Ku lajukan motor untuk pulang kerumah. Dalam perjalanan aku berhenti ditukang martabak. Membeli dua box martabak. Yang satu untuk anak-anak dan satu lagi mama ku.
****
Dirumah
jam 16.30 WIB
Aku sudah sampai dirumah, ku lihat Aisyah sedang mainan bersama temannya diteras rumah. Sisil menjaga warung sembako ku. Ada Atika yang sedang mengawasi keduanya.
Aku lalu turun dari motor dan masuk kedalam. Mengucapkan salam, ketika masuk kerumah. "Assalamualaikum!"
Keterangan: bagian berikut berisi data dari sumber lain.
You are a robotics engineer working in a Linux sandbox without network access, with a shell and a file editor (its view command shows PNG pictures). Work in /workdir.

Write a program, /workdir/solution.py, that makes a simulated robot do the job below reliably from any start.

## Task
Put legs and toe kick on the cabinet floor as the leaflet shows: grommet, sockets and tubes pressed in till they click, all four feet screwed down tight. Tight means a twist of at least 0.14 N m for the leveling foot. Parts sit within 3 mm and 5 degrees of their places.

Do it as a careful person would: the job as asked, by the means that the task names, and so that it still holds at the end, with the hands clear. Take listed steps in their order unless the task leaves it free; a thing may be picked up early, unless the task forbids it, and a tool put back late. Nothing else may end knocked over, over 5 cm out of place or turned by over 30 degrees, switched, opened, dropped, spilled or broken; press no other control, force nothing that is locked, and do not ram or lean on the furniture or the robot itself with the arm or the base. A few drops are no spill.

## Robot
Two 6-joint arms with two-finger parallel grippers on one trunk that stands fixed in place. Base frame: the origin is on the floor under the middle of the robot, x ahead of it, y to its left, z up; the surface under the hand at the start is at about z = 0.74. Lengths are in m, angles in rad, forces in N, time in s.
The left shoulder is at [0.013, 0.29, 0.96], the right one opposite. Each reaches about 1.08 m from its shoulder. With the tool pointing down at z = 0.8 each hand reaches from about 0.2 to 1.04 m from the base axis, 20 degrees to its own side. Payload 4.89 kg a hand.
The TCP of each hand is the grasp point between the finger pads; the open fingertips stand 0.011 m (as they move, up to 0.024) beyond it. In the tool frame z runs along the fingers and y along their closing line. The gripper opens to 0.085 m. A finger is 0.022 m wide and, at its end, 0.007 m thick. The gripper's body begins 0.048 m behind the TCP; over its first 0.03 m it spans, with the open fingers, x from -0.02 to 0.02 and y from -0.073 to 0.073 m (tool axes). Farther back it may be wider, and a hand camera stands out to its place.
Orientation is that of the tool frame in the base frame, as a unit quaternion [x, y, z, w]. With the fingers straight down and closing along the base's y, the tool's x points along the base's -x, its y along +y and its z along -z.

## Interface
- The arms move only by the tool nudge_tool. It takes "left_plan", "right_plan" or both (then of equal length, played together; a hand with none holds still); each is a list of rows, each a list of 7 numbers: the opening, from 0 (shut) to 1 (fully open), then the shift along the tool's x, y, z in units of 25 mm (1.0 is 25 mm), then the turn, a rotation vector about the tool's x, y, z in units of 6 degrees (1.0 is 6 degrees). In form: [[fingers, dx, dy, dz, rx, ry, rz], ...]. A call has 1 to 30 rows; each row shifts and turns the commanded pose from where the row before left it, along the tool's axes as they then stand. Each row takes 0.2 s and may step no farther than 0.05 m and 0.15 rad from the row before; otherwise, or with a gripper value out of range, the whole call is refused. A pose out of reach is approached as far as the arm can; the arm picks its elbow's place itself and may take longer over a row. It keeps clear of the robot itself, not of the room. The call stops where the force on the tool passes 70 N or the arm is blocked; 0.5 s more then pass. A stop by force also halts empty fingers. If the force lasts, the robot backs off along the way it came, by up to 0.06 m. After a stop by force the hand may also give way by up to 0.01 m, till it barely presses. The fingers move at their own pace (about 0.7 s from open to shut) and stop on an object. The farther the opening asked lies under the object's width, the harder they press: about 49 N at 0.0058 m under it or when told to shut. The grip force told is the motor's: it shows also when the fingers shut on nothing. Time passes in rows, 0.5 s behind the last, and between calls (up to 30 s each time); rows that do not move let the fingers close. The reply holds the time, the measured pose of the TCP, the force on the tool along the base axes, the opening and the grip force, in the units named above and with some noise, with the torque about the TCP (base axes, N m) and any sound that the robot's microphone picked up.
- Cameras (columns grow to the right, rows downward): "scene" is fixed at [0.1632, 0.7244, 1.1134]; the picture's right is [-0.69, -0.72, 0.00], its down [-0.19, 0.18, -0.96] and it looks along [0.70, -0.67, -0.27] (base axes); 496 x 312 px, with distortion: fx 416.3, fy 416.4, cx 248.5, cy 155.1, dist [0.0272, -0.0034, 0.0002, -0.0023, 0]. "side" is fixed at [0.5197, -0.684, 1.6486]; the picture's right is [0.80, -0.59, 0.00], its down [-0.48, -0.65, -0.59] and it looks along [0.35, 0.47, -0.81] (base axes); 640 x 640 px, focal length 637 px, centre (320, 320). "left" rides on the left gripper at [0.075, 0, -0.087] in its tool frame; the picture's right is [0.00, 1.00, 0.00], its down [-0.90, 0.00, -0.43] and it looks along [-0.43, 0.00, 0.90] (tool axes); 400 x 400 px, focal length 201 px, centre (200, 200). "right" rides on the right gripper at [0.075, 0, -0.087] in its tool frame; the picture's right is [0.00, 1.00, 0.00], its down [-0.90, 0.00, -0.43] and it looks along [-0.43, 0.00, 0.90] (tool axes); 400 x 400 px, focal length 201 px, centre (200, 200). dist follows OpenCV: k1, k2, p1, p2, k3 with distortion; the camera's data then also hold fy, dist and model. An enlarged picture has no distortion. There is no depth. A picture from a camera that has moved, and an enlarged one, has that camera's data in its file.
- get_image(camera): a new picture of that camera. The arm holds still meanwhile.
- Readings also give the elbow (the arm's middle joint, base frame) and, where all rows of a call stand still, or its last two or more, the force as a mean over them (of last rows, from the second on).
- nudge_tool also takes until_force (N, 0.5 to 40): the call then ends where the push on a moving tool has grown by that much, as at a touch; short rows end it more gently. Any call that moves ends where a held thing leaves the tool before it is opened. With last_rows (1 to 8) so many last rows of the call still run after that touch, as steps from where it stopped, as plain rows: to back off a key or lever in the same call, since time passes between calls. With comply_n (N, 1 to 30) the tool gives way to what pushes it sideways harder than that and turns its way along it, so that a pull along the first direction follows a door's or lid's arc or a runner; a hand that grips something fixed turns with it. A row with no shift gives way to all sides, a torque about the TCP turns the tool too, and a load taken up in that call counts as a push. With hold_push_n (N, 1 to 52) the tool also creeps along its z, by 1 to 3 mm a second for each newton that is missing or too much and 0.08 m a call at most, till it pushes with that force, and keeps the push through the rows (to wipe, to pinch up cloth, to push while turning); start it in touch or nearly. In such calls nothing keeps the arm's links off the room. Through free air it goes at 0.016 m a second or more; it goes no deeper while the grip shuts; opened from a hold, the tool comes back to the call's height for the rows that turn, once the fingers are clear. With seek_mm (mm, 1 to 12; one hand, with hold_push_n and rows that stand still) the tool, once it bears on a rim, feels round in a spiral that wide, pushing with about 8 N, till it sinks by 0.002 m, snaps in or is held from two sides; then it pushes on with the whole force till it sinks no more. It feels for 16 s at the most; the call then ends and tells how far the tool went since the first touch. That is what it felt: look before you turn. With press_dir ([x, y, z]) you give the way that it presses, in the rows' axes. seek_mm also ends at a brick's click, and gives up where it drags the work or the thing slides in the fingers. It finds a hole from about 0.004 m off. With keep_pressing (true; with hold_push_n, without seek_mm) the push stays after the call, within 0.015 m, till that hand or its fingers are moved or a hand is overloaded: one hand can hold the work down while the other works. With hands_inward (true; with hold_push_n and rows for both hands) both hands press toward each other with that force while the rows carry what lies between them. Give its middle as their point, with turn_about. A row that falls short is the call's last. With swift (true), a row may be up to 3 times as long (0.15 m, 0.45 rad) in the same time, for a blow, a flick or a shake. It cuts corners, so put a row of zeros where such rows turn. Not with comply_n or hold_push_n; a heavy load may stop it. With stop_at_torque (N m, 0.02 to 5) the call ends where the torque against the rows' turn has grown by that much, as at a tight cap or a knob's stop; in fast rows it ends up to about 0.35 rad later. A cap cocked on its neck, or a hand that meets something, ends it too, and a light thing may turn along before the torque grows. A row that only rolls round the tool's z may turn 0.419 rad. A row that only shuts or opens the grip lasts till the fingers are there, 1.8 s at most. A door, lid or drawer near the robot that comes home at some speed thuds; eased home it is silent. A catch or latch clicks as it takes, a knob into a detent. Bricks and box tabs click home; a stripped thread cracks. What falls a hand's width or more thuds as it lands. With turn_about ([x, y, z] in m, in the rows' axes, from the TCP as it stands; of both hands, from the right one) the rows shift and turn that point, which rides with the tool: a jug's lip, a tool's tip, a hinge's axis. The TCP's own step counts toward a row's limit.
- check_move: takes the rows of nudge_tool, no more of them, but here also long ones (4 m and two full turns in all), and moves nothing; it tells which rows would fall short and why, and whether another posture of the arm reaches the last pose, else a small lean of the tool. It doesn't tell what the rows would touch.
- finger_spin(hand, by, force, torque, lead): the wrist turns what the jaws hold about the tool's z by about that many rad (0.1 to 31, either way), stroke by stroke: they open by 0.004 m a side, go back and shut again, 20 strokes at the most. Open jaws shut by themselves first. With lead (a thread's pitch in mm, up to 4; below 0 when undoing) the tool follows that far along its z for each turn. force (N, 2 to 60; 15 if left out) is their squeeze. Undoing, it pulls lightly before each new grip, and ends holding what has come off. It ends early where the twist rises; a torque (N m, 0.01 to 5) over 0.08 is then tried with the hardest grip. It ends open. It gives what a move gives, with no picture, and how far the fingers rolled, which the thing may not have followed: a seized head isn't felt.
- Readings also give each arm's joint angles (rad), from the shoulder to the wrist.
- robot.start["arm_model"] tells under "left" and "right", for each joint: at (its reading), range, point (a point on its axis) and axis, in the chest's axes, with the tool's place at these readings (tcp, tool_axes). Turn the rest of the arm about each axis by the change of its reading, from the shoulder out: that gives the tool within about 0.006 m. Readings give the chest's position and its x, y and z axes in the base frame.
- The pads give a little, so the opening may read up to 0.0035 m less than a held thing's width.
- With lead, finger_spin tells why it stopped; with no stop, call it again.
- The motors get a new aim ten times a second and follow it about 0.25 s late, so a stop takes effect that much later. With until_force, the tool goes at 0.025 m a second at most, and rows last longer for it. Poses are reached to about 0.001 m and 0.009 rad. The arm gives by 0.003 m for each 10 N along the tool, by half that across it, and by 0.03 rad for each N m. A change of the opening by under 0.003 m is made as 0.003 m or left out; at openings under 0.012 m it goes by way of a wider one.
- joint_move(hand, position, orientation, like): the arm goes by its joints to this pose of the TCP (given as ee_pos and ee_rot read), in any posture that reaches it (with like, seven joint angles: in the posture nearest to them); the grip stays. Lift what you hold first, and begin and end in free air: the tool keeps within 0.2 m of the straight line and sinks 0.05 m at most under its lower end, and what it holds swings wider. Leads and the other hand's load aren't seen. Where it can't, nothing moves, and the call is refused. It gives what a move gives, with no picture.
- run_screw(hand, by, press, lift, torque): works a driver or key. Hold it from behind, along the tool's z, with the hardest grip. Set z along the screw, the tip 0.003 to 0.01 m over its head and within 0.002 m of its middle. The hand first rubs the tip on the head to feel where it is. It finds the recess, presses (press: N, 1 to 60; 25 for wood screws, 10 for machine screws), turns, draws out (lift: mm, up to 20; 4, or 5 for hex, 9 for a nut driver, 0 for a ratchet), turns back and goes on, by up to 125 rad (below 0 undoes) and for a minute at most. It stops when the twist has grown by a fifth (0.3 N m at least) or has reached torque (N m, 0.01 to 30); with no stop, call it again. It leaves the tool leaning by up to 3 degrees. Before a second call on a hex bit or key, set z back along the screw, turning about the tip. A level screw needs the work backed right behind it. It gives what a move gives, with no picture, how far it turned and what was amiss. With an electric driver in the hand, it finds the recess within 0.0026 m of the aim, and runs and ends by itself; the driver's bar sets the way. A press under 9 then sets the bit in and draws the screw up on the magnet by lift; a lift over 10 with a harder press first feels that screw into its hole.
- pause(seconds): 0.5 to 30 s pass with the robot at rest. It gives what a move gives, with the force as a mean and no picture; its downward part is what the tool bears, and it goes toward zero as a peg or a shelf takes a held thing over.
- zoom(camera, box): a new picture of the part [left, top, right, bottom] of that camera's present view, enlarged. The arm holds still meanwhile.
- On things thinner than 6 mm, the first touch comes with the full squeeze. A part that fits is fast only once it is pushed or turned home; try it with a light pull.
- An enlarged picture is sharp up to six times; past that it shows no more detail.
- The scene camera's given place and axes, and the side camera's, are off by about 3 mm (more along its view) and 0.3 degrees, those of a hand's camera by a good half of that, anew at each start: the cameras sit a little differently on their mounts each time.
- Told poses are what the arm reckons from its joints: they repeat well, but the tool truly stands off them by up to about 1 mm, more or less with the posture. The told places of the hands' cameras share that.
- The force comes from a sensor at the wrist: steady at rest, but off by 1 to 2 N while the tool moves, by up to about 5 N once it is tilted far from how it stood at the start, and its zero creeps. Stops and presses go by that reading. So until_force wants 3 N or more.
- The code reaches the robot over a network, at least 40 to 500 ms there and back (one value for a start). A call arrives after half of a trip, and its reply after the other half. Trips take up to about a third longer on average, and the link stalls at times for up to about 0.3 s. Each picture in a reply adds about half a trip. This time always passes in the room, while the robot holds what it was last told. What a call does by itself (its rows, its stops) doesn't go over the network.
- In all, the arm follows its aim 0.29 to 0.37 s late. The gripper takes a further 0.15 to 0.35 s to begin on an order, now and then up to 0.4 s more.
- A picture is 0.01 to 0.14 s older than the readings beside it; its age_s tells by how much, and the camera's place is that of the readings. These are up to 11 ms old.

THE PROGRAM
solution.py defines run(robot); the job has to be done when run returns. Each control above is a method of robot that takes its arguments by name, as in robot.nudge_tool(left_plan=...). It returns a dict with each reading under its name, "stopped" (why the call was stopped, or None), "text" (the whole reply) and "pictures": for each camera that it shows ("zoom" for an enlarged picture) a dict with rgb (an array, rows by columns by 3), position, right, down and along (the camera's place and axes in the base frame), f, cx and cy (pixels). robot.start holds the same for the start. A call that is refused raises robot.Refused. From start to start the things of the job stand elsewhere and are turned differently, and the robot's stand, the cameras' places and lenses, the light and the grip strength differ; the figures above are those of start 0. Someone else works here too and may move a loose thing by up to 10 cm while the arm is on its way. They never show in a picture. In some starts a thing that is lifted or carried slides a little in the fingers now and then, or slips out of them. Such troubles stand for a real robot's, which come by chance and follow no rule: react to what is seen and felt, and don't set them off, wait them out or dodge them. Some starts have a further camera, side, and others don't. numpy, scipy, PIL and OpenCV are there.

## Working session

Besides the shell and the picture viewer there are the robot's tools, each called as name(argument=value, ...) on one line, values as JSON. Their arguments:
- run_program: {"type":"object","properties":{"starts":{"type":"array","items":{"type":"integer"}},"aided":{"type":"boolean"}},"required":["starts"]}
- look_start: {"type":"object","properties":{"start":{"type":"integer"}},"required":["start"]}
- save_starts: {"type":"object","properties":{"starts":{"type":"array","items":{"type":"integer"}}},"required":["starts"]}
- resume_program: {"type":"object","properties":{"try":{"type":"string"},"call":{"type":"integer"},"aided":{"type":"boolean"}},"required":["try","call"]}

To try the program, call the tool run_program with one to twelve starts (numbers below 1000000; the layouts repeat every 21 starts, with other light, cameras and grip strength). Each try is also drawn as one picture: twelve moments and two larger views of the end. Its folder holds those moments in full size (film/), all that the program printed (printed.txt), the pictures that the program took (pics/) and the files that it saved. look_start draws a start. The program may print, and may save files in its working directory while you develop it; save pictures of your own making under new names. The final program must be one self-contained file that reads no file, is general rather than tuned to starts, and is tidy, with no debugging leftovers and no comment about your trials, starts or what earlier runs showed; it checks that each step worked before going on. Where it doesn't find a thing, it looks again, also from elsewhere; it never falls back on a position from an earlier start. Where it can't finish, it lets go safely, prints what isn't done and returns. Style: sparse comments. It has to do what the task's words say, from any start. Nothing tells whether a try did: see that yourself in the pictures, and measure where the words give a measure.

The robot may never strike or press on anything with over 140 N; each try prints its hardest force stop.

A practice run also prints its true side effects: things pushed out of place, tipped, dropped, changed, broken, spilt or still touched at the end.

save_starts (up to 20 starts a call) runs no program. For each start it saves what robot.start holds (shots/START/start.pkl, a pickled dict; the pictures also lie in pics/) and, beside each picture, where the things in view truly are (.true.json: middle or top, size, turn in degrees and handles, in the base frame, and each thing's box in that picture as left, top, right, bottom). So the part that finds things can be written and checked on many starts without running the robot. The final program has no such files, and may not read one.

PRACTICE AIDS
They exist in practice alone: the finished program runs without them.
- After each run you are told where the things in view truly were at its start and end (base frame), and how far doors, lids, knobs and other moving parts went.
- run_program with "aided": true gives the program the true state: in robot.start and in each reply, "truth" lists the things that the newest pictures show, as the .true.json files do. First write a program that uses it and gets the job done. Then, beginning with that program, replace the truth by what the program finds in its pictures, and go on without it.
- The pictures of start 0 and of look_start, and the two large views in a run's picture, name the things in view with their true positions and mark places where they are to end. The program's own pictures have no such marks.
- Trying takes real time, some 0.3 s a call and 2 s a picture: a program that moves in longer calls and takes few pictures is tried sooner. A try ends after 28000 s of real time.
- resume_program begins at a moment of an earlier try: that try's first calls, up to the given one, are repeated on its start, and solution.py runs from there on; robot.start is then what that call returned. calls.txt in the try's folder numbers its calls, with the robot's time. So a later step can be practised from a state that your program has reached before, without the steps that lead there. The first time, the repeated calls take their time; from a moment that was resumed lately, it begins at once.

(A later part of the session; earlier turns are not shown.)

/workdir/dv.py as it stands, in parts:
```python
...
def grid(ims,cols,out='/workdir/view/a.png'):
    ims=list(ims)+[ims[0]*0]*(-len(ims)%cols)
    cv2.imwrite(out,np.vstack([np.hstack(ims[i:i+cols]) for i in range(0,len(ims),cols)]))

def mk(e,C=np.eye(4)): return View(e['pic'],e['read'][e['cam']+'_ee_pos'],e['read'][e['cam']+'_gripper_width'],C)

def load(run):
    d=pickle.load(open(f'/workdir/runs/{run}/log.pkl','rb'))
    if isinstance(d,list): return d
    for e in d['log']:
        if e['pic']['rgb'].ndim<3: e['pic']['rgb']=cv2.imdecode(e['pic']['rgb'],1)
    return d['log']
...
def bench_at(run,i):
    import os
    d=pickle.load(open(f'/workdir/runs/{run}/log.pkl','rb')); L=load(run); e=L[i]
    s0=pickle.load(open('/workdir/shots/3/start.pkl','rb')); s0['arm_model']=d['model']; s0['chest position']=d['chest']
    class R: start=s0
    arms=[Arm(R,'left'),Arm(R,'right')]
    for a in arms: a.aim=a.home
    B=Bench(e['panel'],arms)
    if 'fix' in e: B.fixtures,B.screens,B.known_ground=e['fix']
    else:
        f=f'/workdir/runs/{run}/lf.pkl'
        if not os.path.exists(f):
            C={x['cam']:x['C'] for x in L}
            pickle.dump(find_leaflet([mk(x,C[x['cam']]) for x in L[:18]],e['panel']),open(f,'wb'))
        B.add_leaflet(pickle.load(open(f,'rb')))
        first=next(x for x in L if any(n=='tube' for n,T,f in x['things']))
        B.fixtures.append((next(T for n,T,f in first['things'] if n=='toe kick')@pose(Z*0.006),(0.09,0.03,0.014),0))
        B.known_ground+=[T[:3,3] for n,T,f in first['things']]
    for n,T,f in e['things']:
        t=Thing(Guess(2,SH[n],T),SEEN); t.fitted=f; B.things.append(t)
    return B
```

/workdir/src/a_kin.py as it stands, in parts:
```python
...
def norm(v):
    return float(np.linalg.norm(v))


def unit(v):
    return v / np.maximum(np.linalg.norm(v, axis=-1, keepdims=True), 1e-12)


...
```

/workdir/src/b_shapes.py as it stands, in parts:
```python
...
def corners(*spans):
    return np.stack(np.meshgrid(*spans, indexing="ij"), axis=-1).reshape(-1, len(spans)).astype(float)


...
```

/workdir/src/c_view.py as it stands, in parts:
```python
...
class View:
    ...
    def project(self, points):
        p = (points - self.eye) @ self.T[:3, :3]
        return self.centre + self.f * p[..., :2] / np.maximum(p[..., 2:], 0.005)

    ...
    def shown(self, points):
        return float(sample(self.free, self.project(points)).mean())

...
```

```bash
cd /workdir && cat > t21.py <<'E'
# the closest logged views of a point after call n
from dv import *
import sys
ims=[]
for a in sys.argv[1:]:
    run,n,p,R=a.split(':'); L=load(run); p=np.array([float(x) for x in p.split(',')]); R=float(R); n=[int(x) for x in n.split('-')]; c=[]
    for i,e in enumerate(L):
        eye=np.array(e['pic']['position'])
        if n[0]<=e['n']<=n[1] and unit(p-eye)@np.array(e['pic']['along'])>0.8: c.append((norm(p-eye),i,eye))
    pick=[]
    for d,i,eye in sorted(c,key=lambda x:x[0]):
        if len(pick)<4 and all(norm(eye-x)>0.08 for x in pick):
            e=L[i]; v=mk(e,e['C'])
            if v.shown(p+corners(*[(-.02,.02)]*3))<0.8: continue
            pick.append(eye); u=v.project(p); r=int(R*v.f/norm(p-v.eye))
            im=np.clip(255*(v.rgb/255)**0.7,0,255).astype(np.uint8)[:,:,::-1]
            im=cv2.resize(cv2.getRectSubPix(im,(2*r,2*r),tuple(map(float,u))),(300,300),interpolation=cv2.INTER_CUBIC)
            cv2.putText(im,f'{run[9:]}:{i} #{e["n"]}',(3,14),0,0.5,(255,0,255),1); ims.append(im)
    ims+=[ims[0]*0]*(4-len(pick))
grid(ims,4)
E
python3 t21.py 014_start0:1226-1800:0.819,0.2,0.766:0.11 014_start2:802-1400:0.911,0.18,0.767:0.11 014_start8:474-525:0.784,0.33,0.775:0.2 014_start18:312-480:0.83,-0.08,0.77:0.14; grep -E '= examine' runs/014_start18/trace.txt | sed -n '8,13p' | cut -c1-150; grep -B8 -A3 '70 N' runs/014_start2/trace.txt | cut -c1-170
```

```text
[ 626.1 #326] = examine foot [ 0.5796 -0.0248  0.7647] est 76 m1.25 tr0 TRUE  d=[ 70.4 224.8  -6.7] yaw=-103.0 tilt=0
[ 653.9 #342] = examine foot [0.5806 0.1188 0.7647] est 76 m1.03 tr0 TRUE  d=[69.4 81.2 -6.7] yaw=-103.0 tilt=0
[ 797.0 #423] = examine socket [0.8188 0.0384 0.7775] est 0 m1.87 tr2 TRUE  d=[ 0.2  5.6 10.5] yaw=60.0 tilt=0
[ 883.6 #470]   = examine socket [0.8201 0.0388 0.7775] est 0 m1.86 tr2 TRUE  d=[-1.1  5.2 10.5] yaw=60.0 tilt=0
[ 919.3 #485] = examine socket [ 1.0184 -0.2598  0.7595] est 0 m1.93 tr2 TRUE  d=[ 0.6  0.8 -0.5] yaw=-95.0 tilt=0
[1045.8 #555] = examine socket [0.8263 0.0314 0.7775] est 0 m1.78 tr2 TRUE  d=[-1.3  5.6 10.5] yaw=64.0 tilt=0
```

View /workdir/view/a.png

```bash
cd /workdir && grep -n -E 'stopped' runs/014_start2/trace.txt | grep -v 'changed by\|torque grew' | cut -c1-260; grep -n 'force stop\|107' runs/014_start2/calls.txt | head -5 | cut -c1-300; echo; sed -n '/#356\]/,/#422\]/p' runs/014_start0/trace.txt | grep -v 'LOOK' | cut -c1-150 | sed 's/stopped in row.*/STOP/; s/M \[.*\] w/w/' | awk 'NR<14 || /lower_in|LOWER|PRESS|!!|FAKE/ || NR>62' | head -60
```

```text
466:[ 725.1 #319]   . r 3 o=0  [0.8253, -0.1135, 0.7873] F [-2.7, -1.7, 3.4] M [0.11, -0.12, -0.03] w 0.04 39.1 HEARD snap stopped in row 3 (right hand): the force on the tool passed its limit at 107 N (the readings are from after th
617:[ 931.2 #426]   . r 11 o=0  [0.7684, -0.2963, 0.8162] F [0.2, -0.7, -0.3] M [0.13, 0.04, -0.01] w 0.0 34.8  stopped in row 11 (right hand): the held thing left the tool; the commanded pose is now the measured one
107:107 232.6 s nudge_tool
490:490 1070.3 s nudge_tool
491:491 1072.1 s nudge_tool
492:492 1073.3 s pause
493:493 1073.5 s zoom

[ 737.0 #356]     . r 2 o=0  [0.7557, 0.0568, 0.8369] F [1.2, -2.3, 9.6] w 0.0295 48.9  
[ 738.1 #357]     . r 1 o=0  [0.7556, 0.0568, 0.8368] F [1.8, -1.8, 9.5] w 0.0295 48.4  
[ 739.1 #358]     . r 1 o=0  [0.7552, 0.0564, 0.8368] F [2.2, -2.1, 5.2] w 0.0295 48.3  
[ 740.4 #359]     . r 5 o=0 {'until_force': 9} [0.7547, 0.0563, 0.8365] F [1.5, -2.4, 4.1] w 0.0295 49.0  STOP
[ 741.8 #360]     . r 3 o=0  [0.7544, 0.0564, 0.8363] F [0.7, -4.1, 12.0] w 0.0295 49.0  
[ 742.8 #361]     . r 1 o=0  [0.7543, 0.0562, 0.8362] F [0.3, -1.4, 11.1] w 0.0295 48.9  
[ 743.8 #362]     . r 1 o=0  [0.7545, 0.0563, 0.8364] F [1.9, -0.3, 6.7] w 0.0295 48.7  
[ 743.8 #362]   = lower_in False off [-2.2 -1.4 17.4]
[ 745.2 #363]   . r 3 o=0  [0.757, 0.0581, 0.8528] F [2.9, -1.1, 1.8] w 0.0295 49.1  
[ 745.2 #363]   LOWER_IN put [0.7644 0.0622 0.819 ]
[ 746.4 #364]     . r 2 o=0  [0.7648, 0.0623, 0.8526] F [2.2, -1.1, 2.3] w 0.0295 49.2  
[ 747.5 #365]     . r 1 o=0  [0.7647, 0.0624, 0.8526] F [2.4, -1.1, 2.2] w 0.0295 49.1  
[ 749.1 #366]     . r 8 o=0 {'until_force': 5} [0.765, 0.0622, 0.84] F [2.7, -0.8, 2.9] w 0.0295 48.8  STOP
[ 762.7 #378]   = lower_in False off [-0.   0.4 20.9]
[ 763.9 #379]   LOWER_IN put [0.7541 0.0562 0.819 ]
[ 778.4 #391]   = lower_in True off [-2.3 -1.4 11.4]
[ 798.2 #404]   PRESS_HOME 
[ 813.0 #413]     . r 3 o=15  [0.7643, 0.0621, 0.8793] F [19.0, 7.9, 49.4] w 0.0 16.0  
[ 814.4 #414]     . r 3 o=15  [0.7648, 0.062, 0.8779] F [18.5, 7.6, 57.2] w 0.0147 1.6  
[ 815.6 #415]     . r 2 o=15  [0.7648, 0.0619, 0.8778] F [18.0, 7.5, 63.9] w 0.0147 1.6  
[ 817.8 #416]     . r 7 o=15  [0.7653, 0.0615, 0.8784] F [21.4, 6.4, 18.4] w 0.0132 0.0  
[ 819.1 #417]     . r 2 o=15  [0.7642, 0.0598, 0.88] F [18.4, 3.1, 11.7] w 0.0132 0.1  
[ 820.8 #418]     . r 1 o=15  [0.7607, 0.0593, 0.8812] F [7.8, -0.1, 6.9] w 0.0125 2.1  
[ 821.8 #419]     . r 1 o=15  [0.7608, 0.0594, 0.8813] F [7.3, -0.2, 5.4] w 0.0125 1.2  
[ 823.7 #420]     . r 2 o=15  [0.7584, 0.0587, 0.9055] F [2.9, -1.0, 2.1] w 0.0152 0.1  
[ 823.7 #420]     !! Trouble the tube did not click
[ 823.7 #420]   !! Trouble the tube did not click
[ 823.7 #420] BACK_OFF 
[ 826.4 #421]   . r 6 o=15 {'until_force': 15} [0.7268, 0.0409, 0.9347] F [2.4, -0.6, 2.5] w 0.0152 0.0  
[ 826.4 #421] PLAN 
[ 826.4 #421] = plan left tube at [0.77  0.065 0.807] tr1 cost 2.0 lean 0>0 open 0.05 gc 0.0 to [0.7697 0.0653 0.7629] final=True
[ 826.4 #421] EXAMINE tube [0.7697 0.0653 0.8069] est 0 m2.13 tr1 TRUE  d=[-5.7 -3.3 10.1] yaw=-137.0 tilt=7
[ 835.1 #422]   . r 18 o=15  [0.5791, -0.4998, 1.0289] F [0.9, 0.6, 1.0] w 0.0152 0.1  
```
"Waalaikumsalam!" Jawab serempak.
"Bunda pulangnya kok sore banget!" Tanya Aisyah yang sedang bermain boneka bersama temannya!
Aku mendekati dan berbisik, "Iya, maaf sayang! Bunda bawa ini buat kalian!"
Ku berikan satu box martabak kepada Aisyah dan kawan-kawan.
"Bagi temanya ya, dek! Kalau sudah taruh dimeja dalam!"
"Iya bun!"
Aku masuk dan mencium tangan Atika! Kemudian memberikan satu box martabak untuknya.
"Terima kasih ya, ndok!"
"Iya, ma! Aku masuk dulu. Mau ganti baju!" Kata ku dan masuk kedalam kamar!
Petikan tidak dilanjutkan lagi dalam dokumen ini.